Canada’s Insurance Industry: Fighting To Keep Health Care Affordable For Canadians As Drug Costs Rise
Education and Advocacy As Canadians, we are rightfully proud of our public health care system, but many of us are unaware of how vital the collaboration between the public and private health care sectors is to keeping Canadians healthy.
More than three-quarters of Canadians have supplemental health care coverage, and over 50% of all prescription drug spending in the country is reimbursed by a private payer. An influx of new high-cost treatments, however, is threatening the stability of our mixed public-private system.
Traditionally, the majority of drug spending in Canada has been on medications that are both relatively inexpensive and commonly prescribed, such as antibiotics and painkillers. In recent years, though, that balance has started to shift. “It’s taken us a little bit by surprise,” says Stephen Frank, Vice President of Policy Development and Health at the Canadian Life and Health Insurance Association. “We’ve always in the past thought about two types of drugs: the common low-cost drugs that have a lot of people on them but are relatively cheap, and then the relatively rare but very expensive drugs.”
Drugs in the highest-cost tiers are becoming more common
The number of these specialty drugs keeps growing however, and some of the more expensive new treatments are for diseases that are far less rare. “In the last two years we’re starting to see more drugs that are both very high cost and very large volume,” says Frank. “No one really anticipated that happening.
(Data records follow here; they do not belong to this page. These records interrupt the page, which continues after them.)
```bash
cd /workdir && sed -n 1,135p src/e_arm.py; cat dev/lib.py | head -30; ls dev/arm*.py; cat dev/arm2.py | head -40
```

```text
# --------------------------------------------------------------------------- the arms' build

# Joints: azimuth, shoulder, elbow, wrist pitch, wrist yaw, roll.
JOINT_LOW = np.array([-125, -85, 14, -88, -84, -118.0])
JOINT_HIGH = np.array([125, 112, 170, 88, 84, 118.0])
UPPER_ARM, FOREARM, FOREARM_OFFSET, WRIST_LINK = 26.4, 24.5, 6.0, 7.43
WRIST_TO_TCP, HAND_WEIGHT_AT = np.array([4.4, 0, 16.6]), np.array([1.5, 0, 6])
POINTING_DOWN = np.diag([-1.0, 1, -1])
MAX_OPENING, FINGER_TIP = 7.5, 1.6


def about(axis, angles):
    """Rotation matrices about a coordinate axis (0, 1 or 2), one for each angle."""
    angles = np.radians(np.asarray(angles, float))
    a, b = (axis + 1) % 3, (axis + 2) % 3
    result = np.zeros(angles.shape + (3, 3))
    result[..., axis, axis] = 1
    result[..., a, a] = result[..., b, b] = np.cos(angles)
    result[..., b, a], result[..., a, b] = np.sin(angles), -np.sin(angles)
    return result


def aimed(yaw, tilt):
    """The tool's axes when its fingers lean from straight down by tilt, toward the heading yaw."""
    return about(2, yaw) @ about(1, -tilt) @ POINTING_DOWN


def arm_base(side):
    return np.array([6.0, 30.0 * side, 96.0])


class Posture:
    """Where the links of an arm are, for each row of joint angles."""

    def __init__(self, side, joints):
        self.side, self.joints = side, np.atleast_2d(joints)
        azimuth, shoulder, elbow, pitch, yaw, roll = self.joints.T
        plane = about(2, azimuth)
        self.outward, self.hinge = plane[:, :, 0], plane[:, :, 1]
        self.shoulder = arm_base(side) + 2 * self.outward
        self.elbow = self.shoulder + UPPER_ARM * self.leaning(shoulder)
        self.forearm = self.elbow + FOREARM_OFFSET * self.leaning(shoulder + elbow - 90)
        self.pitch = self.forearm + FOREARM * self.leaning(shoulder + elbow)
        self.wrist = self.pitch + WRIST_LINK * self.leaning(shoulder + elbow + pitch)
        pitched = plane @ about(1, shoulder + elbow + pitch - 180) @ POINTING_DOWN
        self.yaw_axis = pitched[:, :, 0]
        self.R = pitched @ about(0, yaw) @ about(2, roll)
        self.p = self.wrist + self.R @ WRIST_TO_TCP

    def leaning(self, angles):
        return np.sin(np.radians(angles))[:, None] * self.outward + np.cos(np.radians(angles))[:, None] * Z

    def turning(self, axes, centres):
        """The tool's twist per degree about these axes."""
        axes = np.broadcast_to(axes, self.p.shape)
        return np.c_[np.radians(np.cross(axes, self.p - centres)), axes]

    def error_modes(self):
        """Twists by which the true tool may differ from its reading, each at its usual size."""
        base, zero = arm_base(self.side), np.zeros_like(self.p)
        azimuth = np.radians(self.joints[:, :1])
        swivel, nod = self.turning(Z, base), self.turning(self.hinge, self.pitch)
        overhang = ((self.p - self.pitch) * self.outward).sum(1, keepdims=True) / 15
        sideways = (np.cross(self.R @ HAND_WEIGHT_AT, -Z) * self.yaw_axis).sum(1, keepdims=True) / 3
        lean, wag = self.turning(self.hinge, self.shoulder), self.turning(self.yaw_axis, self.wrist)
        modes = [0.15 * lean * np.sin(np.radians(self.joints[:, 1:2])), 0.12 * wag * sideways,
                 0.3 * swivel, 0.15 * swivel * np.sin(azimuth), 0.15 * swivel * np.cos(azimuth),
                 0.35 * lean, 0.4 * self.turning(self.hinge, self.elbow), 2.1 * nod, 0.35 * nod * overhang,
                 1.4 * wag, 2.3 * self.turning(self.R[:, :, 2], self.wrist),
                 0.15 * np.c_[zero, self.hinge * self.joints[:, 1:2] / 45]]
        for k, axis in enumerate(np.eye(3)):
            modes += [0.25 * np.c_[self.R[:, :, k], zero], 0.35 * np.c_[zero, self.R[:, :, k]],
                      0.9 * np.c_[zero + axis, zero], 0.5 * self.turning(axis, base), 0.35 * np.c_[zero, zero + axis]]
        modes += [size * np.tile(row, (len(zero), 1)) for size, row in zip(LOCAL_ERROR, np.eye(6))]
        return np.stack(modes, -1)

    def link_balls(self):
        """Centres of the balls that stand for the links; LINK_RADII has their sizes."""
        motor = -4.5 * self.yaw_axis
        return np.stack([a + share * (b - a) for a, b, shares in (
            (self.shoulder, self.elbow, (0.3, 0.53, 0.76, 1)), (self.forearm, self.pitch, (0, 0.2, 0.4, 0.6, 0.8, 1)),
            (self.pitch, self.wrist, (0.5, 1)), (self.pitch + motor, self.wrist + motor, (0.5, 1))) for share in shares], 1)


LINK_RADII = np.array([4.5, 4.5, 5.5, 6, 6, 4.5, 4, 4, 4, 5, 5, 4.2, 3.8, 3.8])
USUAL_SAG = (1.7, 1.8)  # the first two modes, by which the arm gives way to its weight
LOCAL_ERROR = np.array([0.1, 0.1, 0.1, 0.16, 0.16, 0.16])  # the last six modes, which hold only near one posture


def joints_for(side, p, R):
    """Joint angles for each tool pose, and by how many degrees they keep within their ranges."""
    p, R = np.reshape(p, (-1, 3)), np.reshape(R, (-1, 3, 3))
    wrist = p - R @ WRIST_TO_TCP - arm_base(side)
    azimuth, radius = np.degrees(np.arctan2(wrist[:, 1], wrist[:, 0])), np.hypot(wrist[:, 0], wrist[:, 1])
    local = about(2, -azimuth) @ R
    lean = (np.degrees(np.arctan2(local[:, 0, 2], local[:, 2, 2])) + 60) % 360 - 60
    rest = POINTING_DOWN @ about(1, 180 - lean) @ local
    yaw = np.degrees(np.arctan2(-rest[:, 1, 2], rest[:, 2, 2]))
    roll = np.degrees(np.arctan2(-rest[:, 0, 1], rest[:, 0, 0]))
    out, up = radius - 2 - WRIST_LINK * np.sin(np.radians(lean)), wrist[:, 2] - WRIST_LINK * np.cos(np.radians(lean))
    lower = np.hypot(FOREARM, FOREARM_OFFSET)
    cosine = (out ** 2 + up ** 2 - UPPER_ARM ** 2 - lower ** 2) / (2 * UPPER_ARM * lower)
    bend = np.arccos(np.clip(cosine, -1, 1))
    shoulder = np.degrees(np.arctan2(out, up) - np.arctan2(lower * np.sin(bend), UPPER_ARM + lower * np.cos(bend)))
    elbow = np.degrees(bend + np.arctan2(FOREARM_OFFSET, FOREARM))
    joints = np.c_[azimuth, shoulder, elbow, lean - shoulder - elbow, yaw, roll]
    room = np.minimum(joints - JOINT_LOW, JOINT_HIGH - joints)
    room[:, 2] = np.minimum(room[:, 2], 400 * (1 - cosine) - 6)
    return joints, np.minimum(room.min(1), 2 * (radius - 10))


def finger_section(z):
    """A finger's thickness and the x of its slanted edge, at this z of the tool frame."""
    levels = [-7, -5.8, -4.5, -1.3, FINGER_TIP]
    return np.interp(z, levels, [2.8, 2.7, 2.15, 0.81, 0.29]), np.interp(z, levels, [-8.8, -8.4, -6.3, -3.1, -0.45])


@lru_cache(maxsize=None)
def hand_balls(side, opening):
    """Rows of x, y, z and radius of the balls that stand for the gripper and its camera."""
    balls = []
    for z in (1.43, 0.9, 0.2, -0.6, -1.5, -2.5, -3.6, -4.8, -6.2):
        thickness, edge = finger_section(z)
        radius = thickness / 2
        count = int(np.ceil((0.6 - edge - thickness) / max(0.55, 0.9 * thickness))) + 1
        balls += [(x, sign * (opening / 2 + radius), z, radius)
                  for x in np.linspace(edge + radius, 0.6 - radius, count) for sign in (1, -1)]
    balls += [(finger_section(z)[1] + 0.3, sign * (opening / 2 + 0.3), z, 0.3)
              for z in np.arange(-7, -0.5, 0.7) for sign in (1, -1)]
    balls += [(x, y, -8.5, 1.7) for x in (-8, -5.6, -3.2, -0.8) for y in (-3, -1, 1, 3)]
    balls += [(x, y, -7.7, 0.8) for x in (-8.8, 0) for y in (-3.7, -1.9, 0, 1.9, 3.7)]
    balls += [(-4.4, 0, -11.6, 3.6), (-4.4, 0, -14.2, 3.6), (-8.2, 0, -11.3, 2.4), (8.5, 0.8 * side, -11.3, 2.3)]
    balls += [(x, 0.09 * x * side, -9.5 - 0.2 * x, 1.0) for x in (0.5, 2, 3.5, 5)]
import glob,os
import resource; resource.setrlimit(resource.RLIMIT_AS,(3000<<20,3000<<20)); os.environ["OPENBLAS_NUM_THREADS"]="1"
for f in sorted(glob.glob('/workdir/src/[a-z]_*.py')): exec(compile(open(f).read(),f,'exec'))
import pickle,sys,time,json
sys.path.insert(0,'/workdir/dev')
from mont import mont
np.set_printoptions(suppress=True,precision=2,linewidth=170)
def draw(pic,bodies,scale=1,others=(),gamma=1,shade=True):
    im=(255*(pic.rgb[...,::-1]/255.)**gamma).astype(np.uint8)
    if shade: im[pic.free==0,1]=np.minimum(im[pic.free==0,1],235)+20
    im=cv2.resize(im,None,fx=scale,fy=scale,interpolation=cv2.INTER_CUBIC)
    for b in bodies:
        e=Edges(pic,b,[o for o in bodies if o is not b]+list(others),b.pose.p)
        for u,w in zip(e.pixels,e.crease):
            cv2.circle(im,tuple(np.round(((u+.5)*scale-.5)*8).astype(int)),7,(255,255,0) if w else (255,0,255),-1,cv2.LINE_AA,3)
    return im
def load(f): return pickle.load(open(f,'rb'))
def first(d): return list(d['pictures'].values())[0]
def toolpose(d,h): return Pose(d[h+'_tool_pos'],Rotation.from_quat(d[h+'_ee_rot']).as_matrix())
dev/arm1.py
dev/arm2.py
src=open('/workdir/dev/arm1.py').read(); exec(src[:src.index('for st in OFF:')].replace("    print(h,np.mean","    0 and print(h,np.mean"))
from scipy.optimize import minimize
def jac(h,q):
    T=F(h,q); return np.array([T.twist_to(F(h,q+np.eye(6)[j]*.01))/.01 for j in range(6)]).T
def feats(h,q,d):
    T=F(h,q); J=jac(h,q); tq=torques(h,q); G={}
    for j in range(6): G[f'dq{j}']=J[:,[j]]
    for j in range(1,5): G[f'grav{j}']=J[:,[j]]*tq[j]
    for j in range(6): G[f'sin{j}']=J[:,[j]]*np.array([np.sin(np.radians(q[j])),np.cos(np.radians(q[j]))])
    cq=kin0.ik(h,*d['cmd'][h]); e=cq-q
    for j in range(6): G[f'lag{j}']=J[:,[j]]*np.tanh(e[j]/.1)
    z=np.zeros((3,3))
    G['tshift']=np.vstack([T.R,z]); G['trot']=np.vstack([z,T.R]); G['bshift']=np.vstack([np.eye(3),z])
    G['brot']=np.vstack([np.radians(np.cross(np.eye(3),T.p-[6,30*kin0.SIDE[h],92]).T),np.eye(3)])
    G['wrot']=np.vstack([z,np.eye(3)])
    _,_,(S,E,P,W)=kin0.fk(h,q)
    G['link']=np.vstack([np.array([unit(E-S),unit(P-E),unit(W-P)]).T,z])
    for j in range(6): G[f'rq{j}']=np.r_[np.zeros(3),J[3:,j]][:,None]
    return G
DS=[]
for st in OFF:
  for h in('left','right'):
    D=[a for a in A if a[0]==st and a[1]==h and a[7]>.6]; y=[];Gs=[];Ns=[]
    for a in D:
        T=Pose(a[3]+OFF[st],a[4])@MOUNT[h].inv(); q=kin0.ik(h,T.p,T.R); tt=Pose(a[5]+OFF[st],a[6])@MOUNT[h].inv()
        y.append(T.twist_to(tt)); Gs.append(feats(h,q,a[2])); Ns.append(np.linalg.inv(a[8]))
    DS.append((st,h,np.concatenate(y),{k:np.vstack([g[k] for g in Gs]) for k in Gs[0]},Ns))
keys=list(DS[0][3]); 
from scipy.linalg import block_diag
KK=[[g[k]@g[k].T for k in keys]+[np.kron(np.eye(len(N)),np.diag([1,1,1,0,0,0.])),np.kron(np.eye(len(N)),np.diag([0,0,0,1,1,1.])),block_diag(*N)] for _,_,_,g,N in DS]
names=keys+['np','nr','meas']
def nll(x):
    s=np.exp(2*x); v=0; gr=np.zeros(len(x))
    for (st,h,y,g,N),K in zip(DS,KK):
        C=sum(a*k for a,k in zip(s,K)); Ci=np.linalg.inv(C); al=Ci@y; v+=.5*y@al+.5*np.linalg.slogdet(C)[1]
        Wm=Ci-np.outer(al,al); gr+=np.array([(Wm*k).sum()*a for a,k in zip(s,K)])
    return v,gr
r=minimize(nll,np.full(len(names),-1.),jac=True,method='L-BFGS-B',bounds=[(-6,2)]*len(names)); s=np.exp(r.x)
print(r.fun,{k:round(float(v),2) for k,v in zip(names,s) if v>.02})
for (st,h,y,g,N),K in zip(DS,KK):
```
When you’ve got tens of thousands of people on a drug, and the cost is still tens of thousands of dollars plus per year, it becomes very difficult for the system to absorb that cost and for employers to continue to offer comprehensive coverage to their employees.”
“We certainly believe in this country that no one’s financial livelihood should be put at risk because of an illness."
This increase in cost is rapidly forcing the industry to a breaking point where something will have to give. As medical science continues to progress, and innovative new treatments for diseases like cancer, hepatitis C, and rheumatoid arthritis continue to enter the Canadian market at unsustainable price points, either insurance premiums will have to rise dramatically or a line will have to be drawn regarding just how much we are willing to spend to ensure that Canadians get the best treatment available.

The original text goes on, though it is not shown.